The importance of voter turnout is also part of the reason you’re seeing so many negative ads this year, Smith added. They are often used as an attempt to suppress turnout among voters who might otherwise consider supporting your opponent – or that opponent’s perceived allies.

Changes in civic culture

When thinking about the changing nature of state-­level races, it’s also worth noting the changing demographics of those on the ballot and their changing relationship with the electorate.

Michael Dupre, a senior research fellow at the New Hampshire Institute of Politics, said fewer members in both chambers of the State House can claim New Hampshire roots: In the House, 30 percent of representatives in 2013 were born in the state, down from 50 percent in 1981: In the Senate, five were born in New Hampshire and seven in neighboring Massachusetts, whereas half of the state Senate in 1981 were New Hampshire natives. According to the records he’s maintained as part of his research, Dupre said it looks like the proportion of Granite­ State-born legislators began dwindling in the last 15 years or so. Spiliotes, for his part, said he recently moderated a candidate forum where most had only been in the state four to six years.

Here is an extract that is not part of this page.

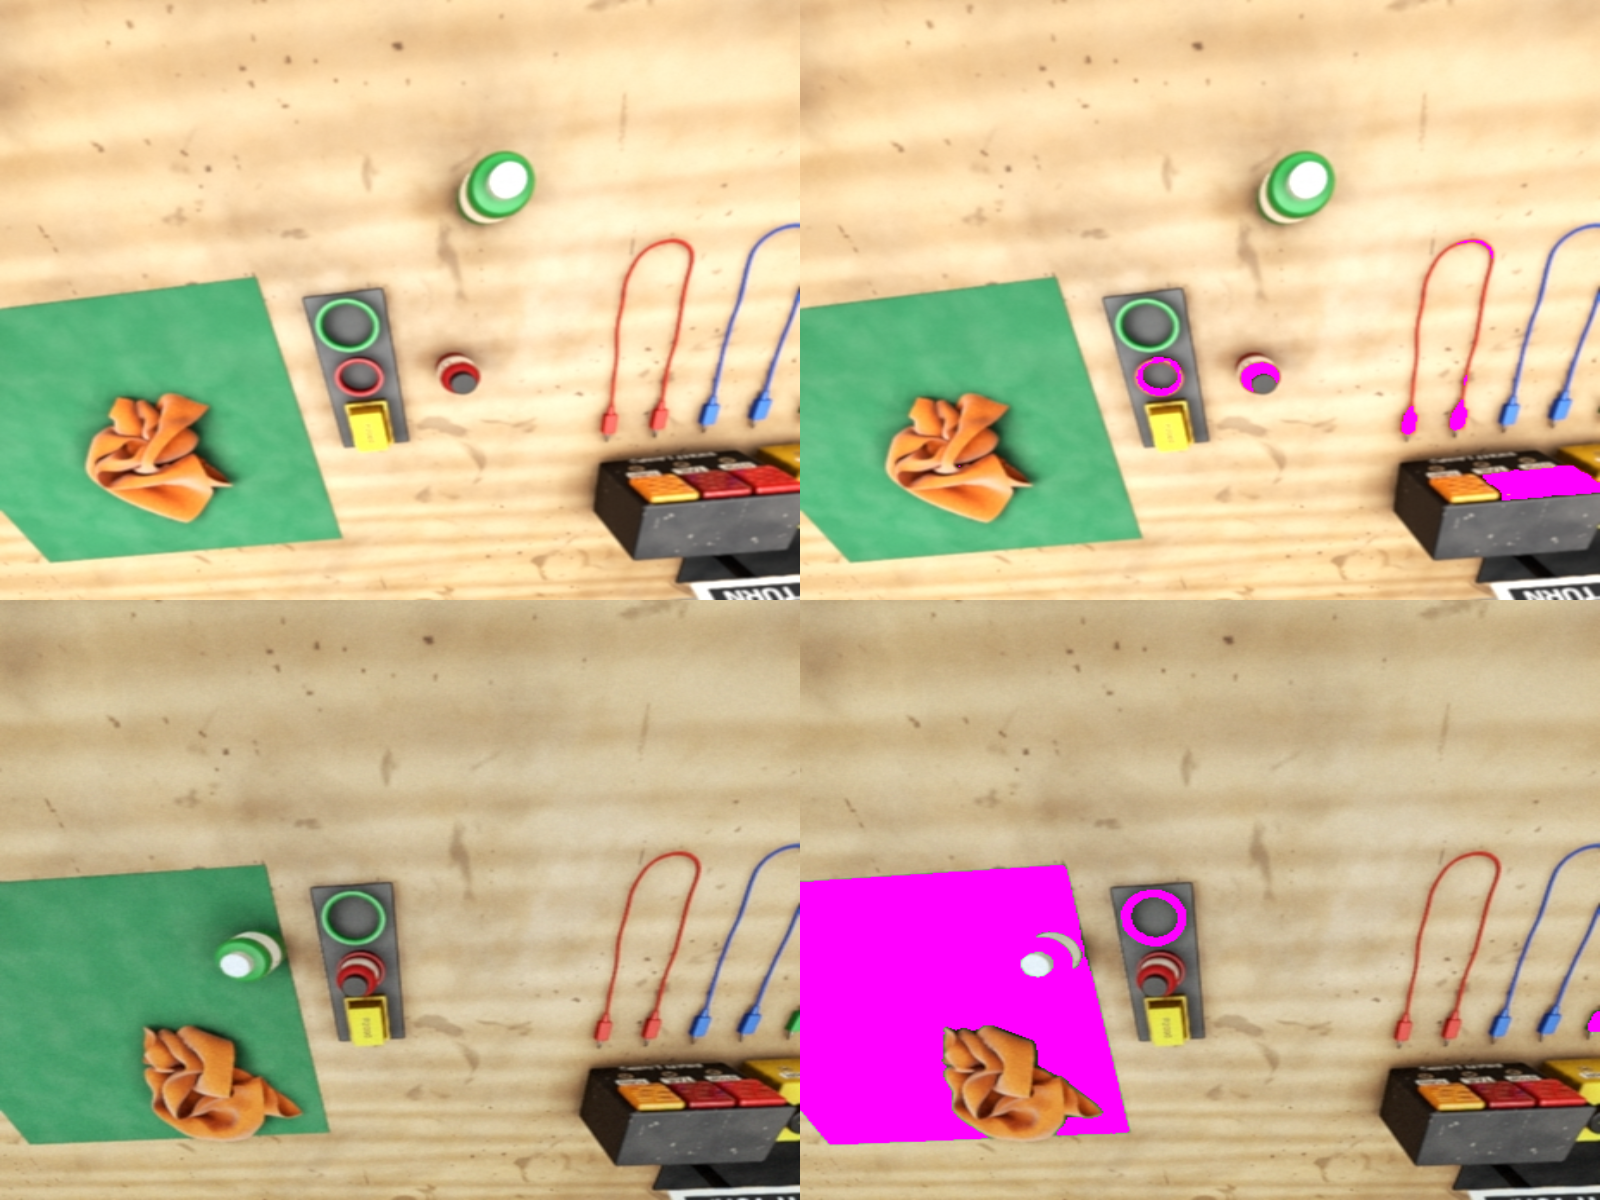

An increase in candidates who are transplants to the state might help to explain why New Hampshire residents are less attached to their state legislators and, in turn, more likely to sweep them out of office.

New Hampshire, generally speaking, has higher voter turnout than a lot of other states and good viewership for its debates – so there is something to the idea that the state fosters a particularly engaged political culture, Spiliotes and the others said. But, as is the case across the country, many aren’t keeping an especially close eye on who’s representing them in Concord.

According to a Granite State Poll conducted in February, less than one-­fifth of respondents could name either their state senator or one of their state representatives – in both cases, down from the figures in a 2000 edition of the poll.

“Many argue that this puts representatives closer to the people, but the people of New Hampshire don’t appear to be too close to their representatives,” Smith and colleagues wrote in their report on the findings.

As Scala noted when asked about these findings, the average resident might fare better if you asked him or her that question during campaign season instead. Still, he and the others agreed that voters remain somewhat more disengaged from state-­level politics than conventional wisdom would suggest.

“As the old saying goes, living in New Hampshire you either know a representative or you’re going to be in the House yourself,” Dupre said. “I don’t think that’s the case anymore.”